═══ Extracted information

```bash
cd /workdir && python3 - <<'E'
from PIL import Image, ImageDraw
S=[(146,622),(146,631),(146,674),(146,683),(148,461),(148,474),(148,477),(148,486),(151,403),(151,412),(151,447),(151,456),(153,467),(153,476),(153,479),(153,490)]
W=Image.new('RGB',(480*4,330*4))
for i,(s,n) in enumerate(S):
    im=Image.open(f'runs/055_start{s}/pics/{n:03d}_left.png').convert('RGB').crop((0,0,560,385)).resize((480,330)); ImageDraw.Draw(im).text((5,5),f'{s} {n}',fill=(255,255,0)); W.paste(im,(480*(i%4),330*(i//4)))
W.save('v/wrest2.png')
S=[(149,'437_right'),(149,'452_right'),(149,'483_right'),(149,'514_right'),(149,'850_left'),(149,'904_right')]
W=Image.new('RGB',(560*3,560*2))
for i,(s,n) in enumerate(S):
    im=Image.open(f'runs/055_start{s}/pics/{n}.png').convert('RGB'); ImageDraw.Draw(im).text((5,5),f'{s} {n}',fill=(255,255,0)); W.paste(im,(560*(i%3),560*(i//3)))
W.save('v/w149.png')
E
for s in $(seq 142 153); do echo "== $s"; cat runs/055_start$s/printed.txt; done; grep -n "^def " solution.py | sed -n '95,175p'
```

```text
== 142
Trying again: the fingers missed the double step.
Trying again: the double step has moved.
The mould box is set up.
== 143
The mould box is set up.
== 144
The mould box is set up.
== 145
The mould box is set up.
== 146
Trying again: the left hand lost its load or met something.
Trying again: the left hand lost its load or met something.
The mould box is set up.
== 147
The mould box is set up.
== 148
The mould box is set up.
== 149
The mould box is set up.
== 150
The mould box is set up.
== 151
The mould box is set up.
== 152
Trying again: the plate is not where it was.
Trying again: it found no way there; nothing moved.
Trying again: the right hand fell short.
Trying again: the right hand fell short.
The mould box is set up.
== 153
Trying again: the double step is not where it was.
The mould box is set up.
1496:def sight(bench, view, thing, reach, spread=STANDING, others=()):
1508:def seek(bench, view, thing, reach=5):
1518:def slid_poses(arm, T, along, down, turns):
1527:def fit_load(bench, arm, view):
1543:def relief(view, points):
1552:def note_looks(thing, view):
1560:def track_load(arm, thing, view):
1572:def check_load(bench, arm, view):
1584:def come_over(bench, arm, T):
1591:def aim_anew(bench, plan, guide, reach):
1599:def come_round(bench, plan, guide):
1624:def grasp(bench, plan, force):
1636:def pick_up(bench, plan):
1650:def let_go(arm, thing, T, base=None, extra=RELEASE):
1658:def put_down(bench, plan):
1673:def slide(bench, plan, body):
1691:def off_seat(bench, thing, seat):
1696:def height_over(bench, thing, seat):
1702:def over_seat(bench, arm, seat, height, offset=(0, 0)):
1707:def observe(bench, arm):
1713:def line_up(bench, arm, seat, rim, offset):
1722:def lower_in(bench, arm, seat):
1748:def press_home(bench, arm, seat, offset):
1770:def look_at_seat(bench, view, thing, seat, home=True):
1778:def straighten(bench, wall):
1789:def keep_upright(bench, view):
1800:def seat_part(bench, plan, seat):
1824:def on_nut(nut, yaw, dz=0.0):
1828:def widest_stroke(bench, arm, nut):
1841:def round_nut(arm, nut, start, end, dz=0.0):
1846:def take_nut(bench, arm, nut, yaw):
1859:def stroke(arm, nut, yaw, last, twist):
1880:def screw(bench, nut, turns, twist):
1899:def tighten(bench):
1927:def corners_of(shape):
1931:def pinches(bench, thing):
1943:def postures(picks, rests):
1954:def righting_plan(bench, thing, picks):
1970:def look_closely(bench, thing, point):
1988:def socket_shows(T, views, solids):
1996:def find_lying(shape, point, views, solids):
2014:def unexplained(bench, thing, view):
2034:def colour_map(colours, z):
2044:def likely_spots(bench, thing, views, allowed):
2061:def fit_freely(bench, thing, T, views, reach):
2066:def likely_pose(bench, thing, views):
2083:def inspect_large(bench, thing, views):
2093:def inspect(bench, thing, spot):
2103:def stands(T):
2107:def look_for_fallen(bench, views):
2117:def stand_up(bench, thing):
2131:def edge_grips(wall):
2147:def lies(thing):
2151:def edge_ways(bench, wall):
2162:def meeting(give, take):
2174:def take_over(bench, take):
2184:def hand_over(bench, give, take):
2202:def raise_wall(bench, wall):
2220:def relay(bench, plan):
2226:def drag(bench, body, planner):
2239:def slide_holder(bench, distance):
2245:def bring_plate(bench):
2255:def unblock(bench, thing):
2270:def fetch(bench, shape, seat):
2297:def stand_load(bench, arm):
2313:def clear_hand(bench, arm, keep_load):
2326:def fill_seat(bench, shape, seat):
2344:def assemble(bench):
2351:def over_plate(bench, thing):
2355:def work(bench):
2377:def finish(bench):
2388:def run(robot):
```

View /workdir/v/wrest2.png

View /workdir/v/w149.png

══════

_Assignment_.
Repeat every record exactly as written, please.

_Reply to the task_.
```bash
cd /workdir && python3 - <<'E'
from PIL import Image, ImageDraw
S=[(146,622),(146,631),(146,674),(146,683),(148,461),(148,474),(148,477),(148,486),(151,403),(151,412),(151,447),(151,456),(153,467),(153,476),(153,479),(153,490)]
W=Image.new('RGB',(480*4,330*4))
for i,(s,n) in enumerate(S):
    im=Image.open(f'runs/055_start{s}/pics/{n:03d}_left.png').convert('RGB').crop((0,0,560,385)).resize((480,330)); ImageDraw.Draw(im).text((5,5),f'{s} {n}',fill=(255,255,0)); W.paste(im,(480*(i%4),330*(i//4)))
W.save('v/wrest2.png')
S=[(149,'437_right'),(149,'452_right'),(149,'483_right'),(149,'514_right'),(149,'850_left'),(149,'904_right')]
W=Image.new('RGB',(560*3,560*2))
for i,(s,n) in enumerate(S):
    im=Image.open(f'runs/055_start{s}/pics/{n}.png').convert('RGB'); ImageDraw.Draw(im).text((5,5),f'{s} {n}',fill=(255,255,0)); W.paste(im,(560*(i%3),560*(i//3)))
W.save('v/w149.png')
E
for s in $(seq 142 153); do echo "== $s"; cat runs/055_start$s/printed.txt; done; grep -n "^def " solution.py | sed -n '95,175p'
```

```text
== 142
Trying again: the fingers missed the double step.
Trying again: the double step has moved.
The mould box is set up.
== 143
The mould box is set up.
== 144
The mould box is set up.
== 145
The mould box is set up.
== 146
Trying again: the left hand lost its load or met something.
Trying again: the left hand lost its load or met something.
The mould box is set up.
== 147
The mould box is set up.
== 148
The mould box is set up.
== 149
The mould box is set up.
== 150
The mould box is set up.
== 151
The mould box is set up.
== 152
Trying again: the plate is not where it was.
Trying again: it found no way there; nothing moved.
Trying again: the right hand fell short.
Trying again: the right hand fell short.
The mould box is set up.
== 153
Trying again: the double step is not where it was.
The mould box is set up.
1496:def sight(bench, view, thing, reach, spread=STANDING, others=()):
1508:def seek(bench, view, thing, reach=5):
1518:def slid_poses(arm, T, along, down, turns):
1527:def fit_load(bench, arm, view):
1543:def relief(view, points):
1552:def note_looks(thing, view):
1560:def track_load(arm, thing, view):
1572:def check_load(bench, arm, view):
1584:def come_over(bench, arm, T):
1591:def aim_anew(bench, plan, guide, reach):
1599:def come_round(bench, plan, guide):
1624:def grasp(bench, plan, force):
1636:def pick_up(bench, plan):
1650:def let_go(arm, thing, T, base=None, extra=RELEASE):
1658:def put_down(bench, plan):
1673:def slide(bench, plan, body):
1691:def off_seat(bench, thing, seat):
1696:def height_over(bench, thing, seat):
1702:def over_seat(bench, arm, seat, height, offset=(0, 0)):
1707:def observe(bench, arm):
1713:def line_up(bench, arm, seat, rim, offset):
1722:def lower_in(bench, arm, seat):
1748:def press_home(bench, arm, seat, offset):
1770:def look_at_seat(bench, view, thing, seat, home=True):
1778:def straighten(bench, wall):
1789:def keep_upright(bench, view):
1800:def seat_part(bench, plan, seat):
1824:def on_nut(nut, yaw, dz=0.0):
1828:def widest_stroke(bench, arm, nut):
1841:def round_nut(arm, nut, start, end, dz=0.0):
1846:def take_nut(bench, arm, nut, yaw):
1859:def stroke(arm, nut, yaw, last, twist):
1880:def screw(bench, nut, turns, twist):
1899:def tighten(bench):
1927:def corners_of(shape):
1931:def pinches(bench, thing):
1943:def postures(picks, rests):
1954:def righting_plan(bench, thing, picks):
1970:def look_closely(bench, thing, point):
1988:def socket_shows(T, views, solids):
1996:def find_lying(shape, point, views, solids):
2014:def unexplained(bench, thing, view):
2034:def colour_map(colours, z):
2044:def likely_spots(bench, thing, views, allowed):
2061:def fit_freely(bench, thing, T, views, reach):
2066:def likely_pose(bench, thing, views):
2083:def inspect_large(bench, thing, views):
2093:def inspect(bench, thing, spot):
2103:def stands(T):
2107:def look_for_fallen(bench, views):
2117:def stand_up(bench, thing):
2131:def edge_grips(wall):
2147:def lies(thing):
2151:def edge_ways(bench, wall):
2162:def meeting(give, take):
2174:def take_over(bench, take):
2184:def hand_over(bench, give, take):
2202:def raise_wall(bench, wall):
2220:def relay(bench, plan):
2226:def drag(bench, body, planner):
2239:def slide_holder(bench, distance):
2245:def bring_plate(bench):
2255:def unblock(bench, thing):
2270:def fetch(bench, shape, seat):
2297:def stand_load(bench, arm):
2313:def clear_hand(bench, arm, keep_load):
2326:def fill_seat(bench, shape, seat):
2344:def assemble(bench):
2351:def over_plate(bench, thing):
2355:def work(bench):
2377:def finish(bench):
2388:def run(robot):
```

View /workdir/v/wrest2.png

View /workdir/v/w149.png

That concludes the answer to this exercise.